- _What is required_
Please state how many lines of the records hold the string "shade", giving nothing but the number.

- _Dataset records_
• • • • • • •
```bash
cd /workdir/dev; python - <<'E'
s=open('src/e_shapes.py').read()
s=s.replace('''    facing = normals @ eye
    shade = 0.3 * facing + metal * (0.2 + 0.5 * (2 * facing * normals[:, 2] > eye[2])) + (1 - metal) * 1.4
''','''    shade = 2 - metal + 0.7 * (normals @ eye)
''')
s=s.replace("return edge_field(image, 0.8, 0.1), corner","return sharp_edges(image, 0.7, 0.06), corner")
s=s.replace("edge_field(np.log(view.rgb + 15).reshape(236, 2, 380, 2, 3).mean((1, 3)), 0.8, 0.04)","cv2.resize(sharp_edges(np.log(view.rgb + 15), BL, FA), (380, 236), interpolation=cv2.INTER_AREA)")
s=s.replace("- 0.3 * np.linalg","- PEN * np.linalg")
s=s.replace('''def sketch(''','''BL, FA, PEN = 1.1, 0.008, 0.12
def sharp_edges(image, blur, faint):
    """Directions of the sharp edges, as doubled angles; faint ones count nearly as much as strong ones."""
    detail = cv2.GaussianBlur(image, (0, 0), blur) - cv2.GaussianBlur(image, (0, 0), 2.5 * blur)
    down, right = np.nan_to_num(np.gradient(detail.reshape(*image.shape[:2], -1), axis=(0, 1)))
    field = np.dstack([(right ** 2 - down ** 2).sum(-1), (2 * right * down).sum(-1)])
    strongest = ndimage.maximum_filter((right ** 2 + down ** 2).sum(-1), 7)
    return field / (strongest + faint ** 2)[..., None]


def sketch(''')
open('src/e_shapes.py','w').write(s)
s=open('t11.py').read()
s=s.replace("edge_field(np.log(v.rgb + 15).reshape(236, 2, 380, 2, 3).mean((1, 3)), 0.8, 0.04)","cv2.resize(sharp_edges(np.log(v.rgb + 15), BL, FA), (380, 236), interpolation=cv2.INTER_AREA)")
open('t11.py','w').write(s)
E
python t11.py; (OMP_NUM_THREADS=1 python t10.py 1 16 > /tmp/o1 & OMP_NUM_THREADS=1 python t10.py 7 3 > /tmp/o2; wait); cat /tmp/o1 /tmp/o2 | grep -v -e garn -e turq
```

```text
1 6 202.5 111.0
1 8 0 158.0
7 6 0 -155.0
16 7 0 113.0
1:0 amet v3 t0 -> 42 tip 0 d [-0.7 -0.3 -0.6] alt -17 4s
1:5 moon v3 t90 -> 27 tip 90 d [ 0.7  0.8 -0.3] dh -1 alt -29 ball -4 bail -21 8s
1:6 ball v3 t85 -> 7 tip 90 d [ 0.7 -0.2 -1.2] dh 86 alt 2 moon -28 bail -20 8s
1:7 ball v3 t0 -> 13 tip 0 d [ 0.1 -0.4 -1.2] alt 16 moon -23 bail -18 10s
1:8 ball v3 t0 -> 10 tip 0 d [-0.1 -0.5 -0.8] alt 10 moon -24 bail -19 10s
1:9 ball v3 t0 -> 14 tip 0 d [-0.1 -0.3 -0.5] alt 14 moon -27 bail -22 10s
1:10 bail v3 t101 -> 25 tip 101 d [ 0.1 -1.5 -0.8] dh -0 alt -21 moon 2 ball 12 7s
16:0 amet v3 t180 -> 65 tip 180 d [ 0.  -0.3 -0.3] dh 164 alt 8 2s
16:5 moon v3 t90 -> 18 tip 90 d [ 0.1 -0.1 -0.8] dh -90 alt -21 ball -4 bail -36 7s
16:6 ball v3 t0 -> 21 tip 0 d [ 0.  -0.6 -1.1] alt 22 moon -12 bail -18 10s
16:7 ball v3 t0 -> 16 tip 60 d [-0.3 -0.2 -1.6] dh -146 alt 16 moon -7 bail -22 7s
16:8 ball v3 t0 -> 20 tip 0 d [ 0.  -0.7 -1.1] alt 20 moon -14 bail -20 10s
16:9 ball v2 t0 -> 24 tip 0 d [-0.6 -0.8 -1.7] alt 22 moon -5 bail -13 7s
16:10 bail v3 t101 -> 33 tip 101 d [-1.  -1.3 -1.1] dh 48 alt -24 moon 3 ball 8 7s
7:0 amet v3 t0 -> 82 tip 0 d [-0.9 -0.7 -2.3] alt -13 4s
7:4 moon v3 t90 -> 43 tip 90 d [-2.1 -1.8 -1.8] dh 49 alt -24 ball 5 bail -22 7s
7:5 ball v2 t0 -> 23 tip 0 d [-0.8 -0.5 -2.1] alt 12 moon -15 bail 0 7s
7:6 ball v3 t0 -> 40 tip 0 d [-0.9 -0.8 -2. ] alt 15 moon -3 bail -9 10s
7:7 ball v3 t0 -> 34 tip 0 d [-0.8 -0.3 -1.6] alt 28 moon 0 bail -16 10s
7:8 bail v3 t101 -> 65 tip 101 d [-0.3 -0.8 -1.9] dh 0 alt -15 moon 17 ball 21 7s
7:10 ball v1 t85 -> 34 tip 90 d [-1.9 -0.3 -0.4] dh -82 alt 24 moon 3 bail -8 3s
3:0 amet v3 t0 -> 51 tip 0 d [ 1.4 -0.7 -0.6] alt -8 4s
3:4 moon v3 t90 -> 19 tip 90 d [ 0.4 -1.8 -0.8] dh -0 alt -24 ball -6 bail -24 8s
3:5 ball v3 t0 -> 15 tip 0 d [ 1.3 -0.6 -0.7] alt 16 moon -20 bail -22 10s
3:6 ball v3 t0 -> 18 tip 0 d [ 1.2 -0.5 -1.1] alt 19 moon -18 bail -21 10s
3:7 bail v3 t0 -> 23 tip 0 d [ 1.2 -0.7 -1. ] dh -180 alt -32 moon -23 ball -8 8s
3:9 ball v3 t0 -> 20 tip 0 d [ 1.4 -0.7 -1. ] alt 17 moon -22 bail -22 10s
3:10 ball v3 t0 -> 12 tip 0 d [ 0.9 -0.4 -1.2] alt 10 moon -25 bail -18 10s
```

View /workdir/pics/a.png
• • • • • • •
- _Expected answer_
2